The right side of the balance sheet contains the firms liabilities. Liabilities can either be current or long-term. Current liabilities are like current assets, they must be paid within one year. Long-term liabilities include such things as loans. The difference between the total value of the assets and the liabilities is referred to as the common equity. In an annual financial report, the common equity is the residual value that shareholders would claim if the firm sold all its assets and paid off its debts.
Another feature of a firms assets is liquidity. This is the speed and ease with which a firm can convert its assets to cash. Liquidity has two dimensions: the ease of conversion against the loss of value. An asset is considered highly liquid if it can be sold quickly without a loss of value. An asset that would require a substantial price reduction to be converted to cash quickly is considered illiquid. Gold is a good example of a liquid asset. In an annual financial report, assets should be listed in order of their decreasing liquidity. This means that the most liquid asset is listed first. Current assets are considered relatively liquid while inventory, for many businesses, is considered the least liquid. Generally, the more liquid a business is, the less likely it will experience financial difficulties.

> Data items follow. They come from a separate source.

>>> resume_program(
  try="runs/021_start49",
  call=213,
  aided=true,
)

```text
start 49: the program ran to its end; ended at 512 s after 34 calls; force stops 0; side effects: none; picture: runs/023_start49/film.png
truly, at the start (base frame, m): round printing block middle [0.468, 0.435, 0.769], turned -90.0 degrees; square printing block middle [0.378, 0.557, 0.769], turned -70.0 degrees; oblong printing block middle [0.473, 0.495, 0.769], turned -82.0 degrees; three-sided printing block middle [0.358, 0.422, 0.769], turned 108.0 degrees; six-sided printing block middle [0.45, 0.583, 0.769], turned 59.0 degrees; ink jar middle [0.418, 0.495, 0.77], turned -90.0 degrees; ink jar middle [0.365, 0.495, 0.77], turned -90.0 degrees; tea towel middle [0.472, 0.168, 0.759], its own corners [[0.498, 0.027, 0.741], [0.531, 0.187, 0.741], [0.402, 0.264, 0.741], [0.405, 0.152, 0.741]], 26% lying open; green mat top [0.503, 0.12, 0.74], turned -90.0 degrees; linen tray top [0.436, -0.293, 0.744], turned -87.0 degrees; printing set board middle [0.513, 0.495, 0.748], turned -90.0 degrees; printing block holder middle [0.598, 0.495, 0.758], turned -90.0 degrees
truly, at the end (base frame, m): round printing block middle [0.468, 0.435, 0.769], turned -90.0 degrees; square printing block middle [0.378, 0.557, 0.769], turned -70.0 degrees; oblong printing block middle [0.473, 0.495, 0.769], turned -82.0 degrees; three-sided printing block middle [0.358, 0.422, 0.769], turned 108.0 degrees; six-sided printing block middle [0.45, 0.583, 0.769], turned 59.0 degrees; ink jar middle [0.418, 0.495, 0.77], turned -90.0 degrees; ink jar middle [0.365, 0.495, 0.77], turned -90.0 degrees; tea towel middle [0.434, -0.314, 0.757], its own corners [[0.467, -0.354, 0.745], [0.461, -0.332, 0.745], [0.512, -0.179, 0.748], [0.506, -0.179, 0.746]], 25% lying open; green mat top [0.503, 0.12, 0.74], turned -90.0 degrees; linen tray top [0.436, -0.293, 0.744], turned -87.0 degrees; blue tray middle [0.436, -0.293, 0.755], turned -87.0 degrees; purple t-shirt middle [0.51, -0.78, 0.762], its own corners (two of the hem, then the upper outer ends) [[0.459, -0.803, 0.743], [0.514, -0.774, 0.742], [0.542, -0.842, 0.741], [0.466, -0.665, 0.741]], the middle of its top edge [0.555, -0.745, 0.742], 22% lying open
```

Balance sheet statements are potentially useful. Potential creditors can use them to examine a firms degree of financial leverage and liquidity. Managers can be able to keep track of inventory and cash on hand. However, it has to be remembered that the real worth of a firm is not reflected on its annual financial report or balance sheets. The most valuable assets, which include, a firms good reputation, management and talented employees cannot be put on the balance sheet.